4. Paris Patisseries – The Pastry Shops of Paris – Paris Patisseries is a lovely depiction of the true Parisian pastries. Not that they are impossible to replicate elsewhere, but there’s just something about seeing them gently placed in a Parisian pastry shop. Great imagery allows for time well-spent browsing, and the urge to book your flight to Paris.
5. Poires au Chocolat – Poires au chocolat is a pastry blog that maintains a hefty list of French pastries and sweets. Author, Emma, an aspiring English pastry chef, shares some of her favorite sweet treats, while giving a detailed how-to every step of the way.
6. Dessert First – Dessert First is a lively blog that mixes some American and French pastries, but primarily focuses on classic French patisserie. The Author, Anita, is passionate about her sweets, and also about her photography. Check out this site for some of the best images of French pastries out there.
7. The Pastry Case – The Pastry Case is an extensive blog that has endless pastry and dessert recipes. Megan, the author, focuses on French cuisine, and talks about her recent days at Pastry School. A timely blogger that posts often, Megan will have you checking back daily to see the latest sweets.
8. FoodBeam – Fanny, author of The Foodbeam, invites you on her journey of bringing opening up her own cupcake shop. As a former Parisian, she fuses cupcake recipes and other pastry alternatives with French flair.
Instructional: While some things are easier in person, these 11 instructive blogs have made it easy to learn in your own kitchen. Clear and specific, these bloggers want to spread their joy with those willing to learn.
1. French Cooking for Dummies – French cooking for Dummies is an instructive site that makes whipping up a crème brulee seem like a cinch. Whether or not that is the case, the site provides detailed instructions for not only the novice, but for the professionals as well. The photos of each end-recipe make it hard for anyone to hesitate to become a French chef.
2. Foodie Froggy – A bilingual blog for both French and English readers. While there are many recipes for readers to try, her extensive collection of Parisian restaurant reviews stands out and supports her title of a true “Foodie Froggy.” For those looking to reach outside the box when trying new restaurants, view her section entitled: My ‘Off the Beaten Path’ Paris.
3. 18th C Cuisine – 18thC Cuisine is a blog that focuses on the spices, herbs, and preliminary preparations that make French Foods fabulous, stemming from 18th Century. Author Carolyn Smith-Kizer educates us about how French foods have evolved over time, giving us a cooking and history lesson in one.
4. Playing with Fire and Water – Playing with Fire and Water, written by a freelance chef in Connecticut, invites you to her “playground” where she is learning as she goes. Her recipes range in difficulty, but consistently are written with clear and precise instructions for everyone.
5. Easy French Food – A cutesy blog that demonstrates the simplicities of the French foods that the least refined palettes are still comfortable with- Madeleines, casseroles, parfaits.
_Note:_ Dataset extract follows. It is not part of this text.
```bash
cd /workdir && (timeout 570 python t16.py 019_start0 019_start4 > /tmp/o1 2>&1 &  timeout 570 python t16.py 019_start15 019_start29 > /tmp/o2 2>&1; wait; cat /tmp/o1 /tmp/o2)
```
Author, Kim, demonstrates the fun and stress-free way of becoming a French chef.
6. Chez Megane – Chez Megane is an American blogger returned from Paris, with a basic blog highlighting simple, yet delicious recipes. Each recipe is backed up with an enticing picture, proving that French recipes are possible for any eager cook.
7. Made in Cantal – Made in Cantal is a culinary blog focusing more on specific classes and routines for standard French cooking, rather than just a multitude of recipes. The site highlights the best institutes for culinary studies, as well as locations (outside of France) to study the art of French cooking.
8. Cestbon – Gourmet French Cuisine Blog is a simplistic way of providing recipes with the occasional video for demonstration. The blogger is able to take the reader on his/her many travels throughout foreign lands, making French food in various locations.
9. Cooking Issues – Cooking Issues is the French Culinary Institute’s blog concerning technology’s role in cooking. While many photos contain people instead of recipes, the role of the blog is important for those looking to learn about food preparation.
10. My French Cooking – My French Cooking is a straight-shooting blog: Affordable Sophistication. French Cuisine at Home. This blog shows the average Joe how to eat a sophisticated French meal, while staying within their budget.
11. Chez Richard – Richard, of Chez Richard, shares his 3rd generation French-Family recipes with the world on this instructional site. While listing his favorite recipes to follow, he also suggests proper wine pairings that are sure to spice up any meal.
Posted on 14 March '11 by admin, under Featured.
Everyone loves a good glass of wine, but it is sometimes hard to figure out when you are drinking quality wine. In order to ensure that fine wine is being served, many restaurants across the world put faith in their chosen sommelier for the wine selection process. Sommeliers are world-class, highly educated wine connoisseurs. They are an elite group whose training and credentials merit the utmost respect. These top 50 Sommelier and Master of Wine Blogs and Posts stand out amongst the rest, and provide an abundance of information on how to choose a great wine. Also included are a few Master of Wine blogs and posts that give superb recommendations.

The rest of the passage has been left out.